Moldova under Lucinschi
Demokratizatsiya, Winter 2002 by Quinlan, Paul D
Politics and Economics after Ciubuc
On 25 January 1999 President Clinton, on receiving the new Moldovan ambassador to the United States, Ceslav Ciobanu, described Moldova "as a model" of democracy in Eastern Europe. A week later, on 1 February, Ciubuc suddenly announced his resignation as prime minister and Moldova again found itself in the throes of another crisis. In a press conference Ciubuc said that the main reason he tendered his resignation was because of the "impossibility" to "overcome the crisis in this country" under the present "algorithmic" government. 17 The next day Snegur proposed incumbent deputy prime minister Nicolae Andronic for the office of prime minister. But he could not even gain the approval of the second largest party in his Democratic Convention, the CDPF under Iurie Rosca, and in the process brought to the surface the bitter infighting that had been festering within the alliance coalition. 18 On 5 February Lucinschi nominated Chisinau mayor Serafim Urecheanu as prime minister designate, but Urecheanu fared no better than Andronic. After spending almost two weeks trying to form a cabinet of experts to replace the much-criticized algorithmic scheme of power sharing among the coalition parties, along with openly supporting Lucinschi's proposals for constitutional reforms to strengthen the power of the president, Urecheanu was forced to withdraw his candidacy for lack of support.

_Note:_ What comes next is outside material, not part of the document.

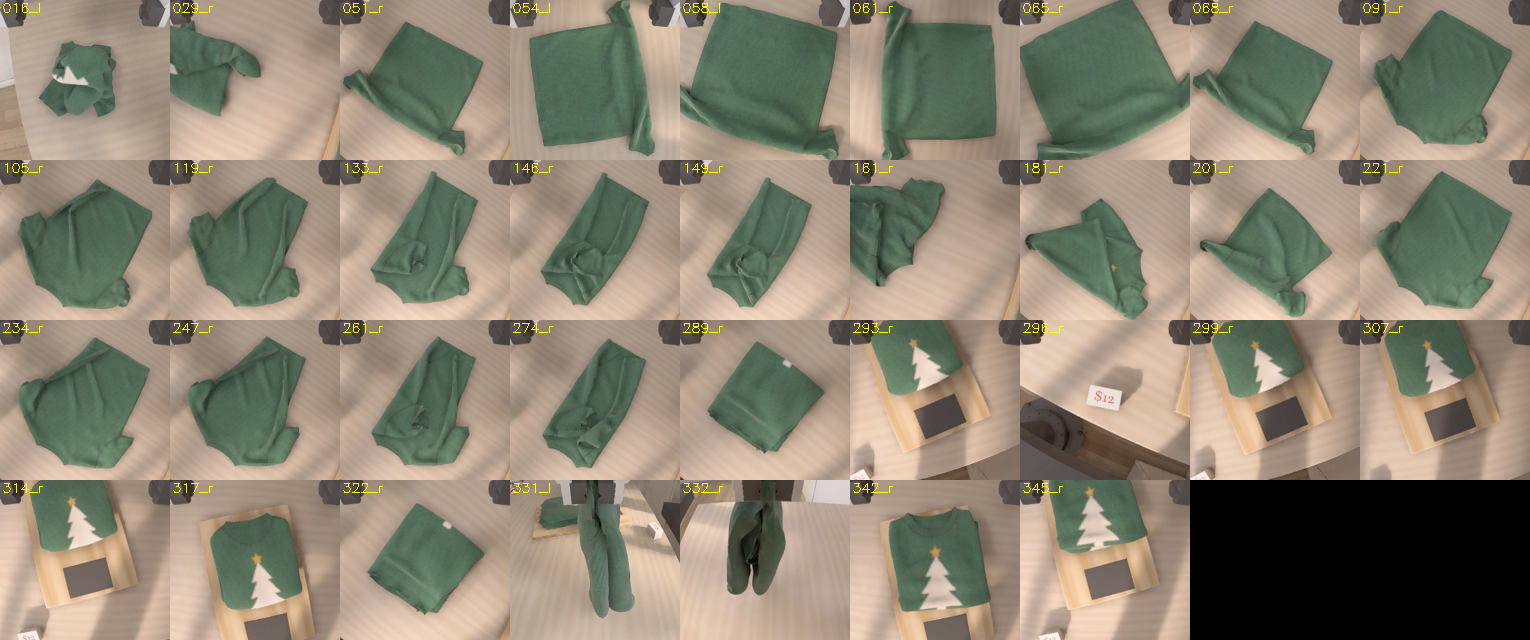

With Urecheanu out of the way, Mircea Snegur again proposed Andronic as prime minister, only to be again sidetracked by the CDPF as its leader, Iurie Rosca, proposed Ion Sturza, the thirty-eight-year-old reform-minded deputy prime minister and economic minister in the second Ciubuc cabinet. Furious, Snegur struck back by announcing that he would support Sturza only if Rosca stepped down as deputy speaker. 19 Considering the bad blood between Lucinschi and Snegur, probably no one was surprised that Lucinschi now named Sturza prime minister designate. Unfortunately, the opera bouffe was not yet over. Shortly before Sturza was to be voted on by Parliament, Rosca announced that the CDPF would vote for him only if they were given two additional seats in the new cabinet, which the other alliance leaders rejected. Consequently, when Parliament voted on 3 March, Sturza received fifty-one of the maximum 101 votes, one vote shy of the fifty-two votes previously declared necessary by the Constitutional Court. All nine CDPF delegates abstained and thirty-seven Communist delegates voted in opposition. After Lucinschi renominated Sturza, on 12 March a second vote was taken; this time Sturza received the necessary fifty-two votes. The crucial vote was that of local civil war hero Ilie Ilascu, a parliamentary deputy who has been sitting in the Tiraspol penitentiary since 1992, who somehow smuggled out a letter voting for Sturza. How this was done--if it actually was done and was not a forgery--still remains a mystery.
The six-week political crisis could not have come at a worse time, as the economy plunged deeper into a severe recession. As a result of the political crisis, the CDPF broke from the Democratic Convention, leaving the latter with only seventeen parliamentary deputies. The fragile alliance coalition government now had only a razor-thin majority in Parliament; it was hardly in a position to continue much-needed reforms in Moldova. And during the crisis the IMF and World Bank put their Extended Fund Facility and Structural Adjustment Loan funding on hold again. Lucinschi's determination to change the country's constitutional makeup from a semipresidential to a presidential republic, reducing Parliament to a consultative role, significantly aggravated the situation. As mentioned, only two years before, during the presidential election of 1996, Lucinschi sharply criticized Snegur for a similar idea!